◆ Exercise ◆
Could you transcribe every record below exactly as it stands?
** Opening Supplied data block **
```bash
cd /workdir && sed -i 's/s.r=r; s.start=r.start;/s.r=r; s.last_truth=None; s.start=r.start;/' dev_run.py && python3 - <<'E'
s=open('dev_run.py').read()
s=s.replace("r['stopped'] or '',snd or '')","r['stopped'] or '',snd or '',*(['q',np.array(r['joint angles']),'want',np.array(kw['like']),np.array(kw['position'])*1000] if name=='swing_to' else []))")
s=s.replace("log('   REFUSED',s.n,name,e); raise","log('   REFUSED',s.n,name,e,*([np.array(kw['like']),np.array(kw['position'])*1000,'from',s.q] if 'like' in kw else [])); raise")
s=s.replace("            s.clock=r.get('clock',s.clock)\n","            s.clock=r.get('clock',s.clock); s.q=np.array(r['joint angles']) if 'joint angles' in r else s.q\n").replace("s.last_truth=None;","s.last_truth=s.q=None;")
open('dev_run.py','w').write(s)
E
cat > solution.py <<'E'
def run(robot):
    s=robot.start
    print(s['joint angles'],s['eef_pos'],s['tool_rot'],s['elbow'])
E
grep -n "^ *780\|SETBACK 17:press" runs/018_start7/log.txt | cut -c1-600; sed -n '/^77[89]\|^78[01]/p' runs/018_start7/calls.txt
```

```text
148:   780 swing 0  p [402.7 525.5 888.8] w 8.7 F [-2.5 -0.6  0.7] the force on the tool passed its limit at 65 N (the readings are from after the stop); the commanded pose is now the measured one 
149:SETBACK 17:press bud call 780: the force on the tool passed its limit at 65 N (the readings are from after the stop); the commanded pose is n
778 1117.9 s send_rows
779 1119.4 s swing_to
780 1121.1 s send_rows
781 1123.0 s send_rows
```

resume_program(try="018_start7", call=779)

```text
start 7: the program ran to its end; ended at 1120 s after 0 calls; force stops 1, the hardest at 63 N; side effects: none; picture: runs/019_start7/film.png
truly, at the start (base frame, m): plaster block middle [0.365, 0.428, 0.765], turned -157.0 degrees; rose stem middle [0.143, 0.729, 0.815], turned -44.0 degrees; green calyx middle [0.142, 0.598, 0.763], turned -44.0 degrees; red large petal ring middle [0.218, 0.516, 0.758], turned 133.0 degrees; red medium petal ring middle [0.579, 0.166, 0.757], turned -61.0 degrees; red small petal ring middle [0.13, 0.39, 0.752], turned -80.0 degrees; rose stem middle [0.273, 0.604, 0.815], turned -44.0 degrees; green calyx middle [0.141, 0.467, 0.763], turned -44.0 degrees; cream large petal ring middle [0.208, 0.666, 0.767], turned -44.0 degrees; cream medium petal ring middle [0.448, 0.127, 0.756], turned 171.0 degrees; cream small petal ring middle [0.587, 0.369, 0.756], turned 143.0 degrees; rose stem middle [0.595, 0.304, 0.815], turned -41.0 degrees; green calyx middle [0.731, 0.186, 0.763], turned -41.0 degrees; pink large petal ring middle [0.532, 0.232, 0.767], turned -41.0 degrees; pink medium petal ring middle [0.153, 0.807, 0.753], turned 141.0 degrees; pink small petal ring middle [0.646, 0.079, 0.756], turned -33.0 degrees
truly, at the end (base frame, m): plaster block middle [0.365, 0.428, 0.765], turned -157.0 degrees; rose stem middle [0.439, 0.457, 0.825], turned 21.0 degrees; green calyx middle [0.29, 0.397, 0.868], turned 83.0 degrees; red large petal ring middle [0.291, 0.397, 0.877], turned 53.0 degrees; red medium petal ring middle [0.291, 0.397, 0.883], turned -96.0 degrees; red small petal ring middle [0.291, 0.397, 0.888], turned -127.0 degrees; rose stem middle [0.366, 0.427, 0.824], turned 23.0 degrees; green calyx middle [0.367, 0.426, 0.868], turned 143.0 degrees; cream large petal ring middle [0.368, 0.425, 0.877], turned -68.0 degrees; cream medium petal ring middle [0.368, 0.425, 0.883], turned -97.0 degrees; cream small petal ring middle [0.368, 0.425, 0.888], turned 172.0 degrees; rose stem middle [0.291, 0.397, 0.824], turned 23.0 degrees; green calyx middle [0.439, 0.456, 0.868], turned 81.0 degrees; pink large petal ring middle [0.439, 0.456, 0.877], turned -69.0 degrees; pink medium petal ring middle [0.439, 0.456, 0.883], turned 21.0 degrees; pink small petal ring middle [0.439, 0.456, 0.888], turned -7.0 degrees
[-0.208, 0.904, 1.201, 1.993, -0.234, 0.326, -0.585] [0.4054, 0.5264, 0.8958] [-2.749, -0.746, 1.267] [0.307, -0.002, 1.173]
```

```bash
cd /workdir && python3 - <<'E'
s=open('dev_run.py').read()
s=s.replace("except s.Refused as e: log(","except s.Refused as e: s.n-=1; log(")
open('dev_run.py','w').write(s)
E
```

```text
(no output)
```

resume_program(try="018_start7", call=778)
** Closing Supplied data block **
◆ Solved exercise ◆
```bash
cd /workdir && sed -i 's/s.r=r; s.start=r.start;/s.r=r; s.last_truth=None; s.start=r.start;/' dev_run.py && python3 - <<'E'
s=open('dev_run.py').read()
s=s.replace("r['stopped'] or '',snd or '')","r['stopped'] or '',snd or '',*(['q',np.array(r['joint angles']),'want',np.array(kw['like']),np.array(kw['position'])*1000] if name=='swing_to' else []))")
s=s.replace("log('   REFUSED',s.n,name,e); raise","log('   REFUSED',s.n,name,e,*([np.array(kw['like']),np.array(kw['position'])*1000,'from',s.q] if 'like' in kw else [])); raise")
s=s.replace("            s.clock=r.get('clock',s.clock)\n","            s.clock=r.get('clock',s.clock); s.q=np.array(r['joint angles']) if 'joint angles' in r else s.q\n").replace("s.last_truth=None;","s.last_truth=s.q=None;")
open('dev_run.py','w').write(s)
E
cat > solution.py <<'E'
def run(robot):
    s=robot.start
    print(s['joint angles'],s['eef_pos'],s['tool_rot'],s['elbow'])
E
grep -n "^ *780\|SETBACK 17:press" runs/018_start7/log.txt | cut -c1-600; sed -n '/^77[89]\|^78[01]/p' runs/018_start7/calls.txt
```

```text
148:   780 swing 0  p [402.7 525.5 888.8] w 8.7 F [-2.5 -0.6  0.7] the force on the tool passed its limit at 65 N (the readings are from after the stop); the commanded pose is now the measured one 
149:SETBACK 17:press bud call 780: the force on the tool passed its limit at 65 N (the readings are from after the stop); the commanded pose is n
778 1117.9 s send_rows
779 1119.4 s swing_to
780 1121.1 s send_rows
781 1123.0 s send_rows
```

resume_program(try="018_start7", call=779)

```text
start 7: the program ran to its end; ended at 1120 s after 0 calls; force stops 1, the hardest at 63 N; side effects: none; picture: runs/019_start7/film.png
truly, at the start (base frame, m): plaster block middle [0.365, 0.428, 0.765], turned -157.0 degrees; rose stem middle [0.143, 0.729, 0.815], turned -44.0 degrees; green calyx middle [0.142, 0.598, 0.763], turned -44.0 degrees; red large petal ring middle [0.218, 0.516, 0.758], turned 133.0 degrees; red medium petal ring middle [0.579, 0.166, 0.757], turned -61.0 degrees; red small petal ring middle [0.13, 0.39, 0.752], turned -80.0 degrees; rose stem middle [0.273, 0.604, 0.815], turned -44.0 degrees; green calyx middle [0.141, 0.467, 0.763], turned -44.0 degrees; cream large petal ring middle [0.208, 0.666, 0.767], turned -44.0 degrees; cream medium petal ring middle [0.448, 0.127, 0.756], turned 171.0 degrees; cream small petal ring middle [0.587, 0.369, 0.756], turned 143.0 degrees; rose stem middle [0.595, 0.304, 0.815], turned -41.0 degrees; green calyx middle [0.731, 0.186, 0.763], turned -41.0 degrees; pink large petal ring middle [0.532, 0.232, 0.767], turned -41.0 degrees; pink medium petal ring middle [0.153, 0.807, 0.753], turned 141.0 degrees; pink small petal ring middle [0.646, 0.079, 0.756], turned -33.0 degrees
truly, at the end (base frame, m): plaster block middle [0.365, 0.428, 0.765], turned -157.0 degrees; rose stem middle [0.439, 0.457, 0.825], turned 21.0 degrees; green calyx middle [0.29, 0.397, 0.868], turned 83.0 degrees; red large petal ring middle [0.291, 0.397, 0.877], turned 53.0 degrees; red medium petal ring middle [0.291, 0.397, 0.883], turned -96.0 degrees; red small petal ring middle [0.291, 0.397, 0.888], turned -127.0 degrees; rose stem middle [0.366, 0.427, 0.824], turned 23.0 degrees; green calyx middle [0.367, 0.426, 0.868], turned 143.0 degrees; cream large petal ring middle [0.368, 0.425, 0.877], turned -68.0 degrees; cream medium petal ring middle [0.368, 0.425, 0.883], turned -97.0 degrees; cream small petal ring middle [0.368, 0.425, 0.888], turned 172.0 degrees; rose stem middle [0.291, 0.397, 0.824], turned 23.0 degrees; green calyx middle [0.439, 0.456, 0.868], turned 81.0 degrees; pink large petal ring middle [0.439, 0.456, 0.877], turned -69.0 degrees; pink medium petal ring middle [0.439, 0.456, 0.883], turned 21.0 degrees; pink small petal ring middle [0.439, 0.456, 0.888], turned -7.0 degrees
[-0.208, 0.904, 1.201, 1.993, -0.234, 0.326, -0.585] [0.4054, 0.5264, 0.8958] [-2.749, -0.746, 1.267] [0.307, -0.002, 1.173]
```

```bash
cd /workdir && python3 - <<'E'
s=open('dev_run.py').read()
s=s.replace("except s.Refused as e: log(","except s.Refused as e: s.n-=1; log(")
open('dev_run.py','w').write(s)
E
```

```text
(no output)
```

resume_program(try="018_start7", call=778)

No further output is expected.